Vários meios de comunicação italianos começaram a publicar a história pouco depois do incidente, com alguns citando bispos anónimos que acreditavam que o Papa pretendia usar o termo depreciativo como uma “piada”. Outros disseram que ele talvez não soubesse que o termo era ofensivo.

'Como afirmou em diversas ocasiões: “Na Igreja há lugar para todos, para todos! Ninguém é inútil, ninguém é supérfluo, há espaço para todos. Assim como somos, todos nós”, disse Bruni, referindo-se aos comentários anteriores do Papa Francisco sobre a inclusão e os direitos LGBTQIA+ dentro da fé católica. 

Mas a resposta online foi rápido e crítico.
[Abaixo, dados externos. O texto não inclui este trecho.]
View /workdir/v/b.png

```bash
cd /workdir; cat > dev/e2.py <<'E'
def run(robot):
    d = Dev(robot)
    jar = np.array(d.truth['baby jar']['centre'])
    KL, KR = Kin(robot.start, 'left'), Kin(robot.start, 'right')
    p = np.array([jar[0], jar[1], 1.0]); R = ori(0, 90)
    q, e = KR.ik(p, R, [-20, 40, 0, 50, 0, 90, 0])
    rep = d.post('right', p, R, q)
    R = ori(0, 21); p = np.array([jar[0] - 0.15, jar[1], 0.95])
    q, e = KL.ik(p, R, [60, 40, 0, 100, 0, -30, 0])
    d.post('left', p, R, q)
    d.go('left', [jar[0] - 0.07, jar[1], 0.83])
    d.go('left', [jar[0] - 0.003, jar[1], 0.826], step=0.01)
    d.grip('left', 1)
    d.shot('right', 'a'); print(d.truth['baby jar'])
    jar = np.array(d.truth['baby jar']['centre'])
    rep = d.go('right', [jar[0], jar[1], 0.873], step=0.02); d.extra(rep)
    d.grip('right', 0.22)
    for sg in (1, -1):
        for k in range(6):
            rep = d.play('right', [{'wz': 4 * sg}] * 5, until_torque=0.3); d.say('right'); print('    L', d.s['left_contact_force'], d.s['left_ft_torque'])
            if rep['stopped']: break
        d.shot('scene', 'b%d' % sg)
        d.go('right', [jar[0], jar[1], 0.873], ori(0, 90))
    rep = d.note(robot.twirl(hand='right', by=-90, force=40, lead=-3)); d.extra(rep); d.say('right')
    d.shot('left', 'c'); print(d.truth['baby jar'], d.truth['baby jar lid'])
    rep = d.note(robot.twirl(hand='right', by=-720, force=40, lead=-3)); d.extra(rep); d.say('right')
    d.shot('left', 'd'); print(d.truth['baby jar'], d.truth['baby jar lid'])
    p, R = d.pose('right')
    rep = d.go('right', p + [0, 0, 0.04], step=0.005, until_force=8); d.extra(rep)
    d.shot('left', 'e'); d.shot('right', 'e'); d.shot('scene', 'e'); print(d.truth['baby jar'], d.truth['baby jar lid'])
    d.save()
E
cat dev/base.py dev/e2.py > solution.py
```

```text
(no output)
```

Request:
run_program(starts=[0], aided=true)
Na verdade, um pedido de desculpas papal oficial é raro – apontando para a gravidade da reação negativa. 

Muitos compararam os comentários do Papa a um exemplo distorcido de sátira, enquanto outros usam o falso choque para zombar do que consideram um movimento nada surpreendente da Igreja Católica. 

Embora o Papa Francisco tenha certamente feito comentários sobre a inclusão que poderiam ser considerados progressistas por alguns comentadores religiosos, a realidade é que estas instituições, e os seus porta-vozes, são cada vez mais considerados arcaicos. 

Alguns também foram rápidos a criticar aqueles que reportam os comentários do Papa, sugerindo que, ao realçarem continuamente a calúnia prejudicial utilizada, os meios de comunicação social estão a perpetuar a questão.

'Se [o insulto] tem o significado que os artigos sugerem, por que as pessoas continuam a reimprimir a palavra exata continuamente?' disse um usuário do Instagram. 

Para muitos, este deslize revela a persistente ignorância estrutural dentro da Igreja Católica. 

Apesar dos gestos anteriores do Papa Francisco em prol da inclusão, como o famoso 'Quem sou eu para julgar?' afirmação, a posição oficial da Igreja sobre a homossexualidade permanece conservadora e inalterada. 

Esta lacuna entre a personalidade pública da Igreja e as suas crenças institucionais levou a uma frustração generalizada.

Para que a Igreja permaneça relevante para muitos dos seus seguidores modernos, deve empreender reformas significativas. Isto inclui um reexame dos seus ensinamentos sobre sexualidade e um compromisso genuíno com a inclusão.

A educação e o diálogo aberto são essenciais para colmatar a lacuna entre a doutrina e as experiências vividas pelos seus seguidores.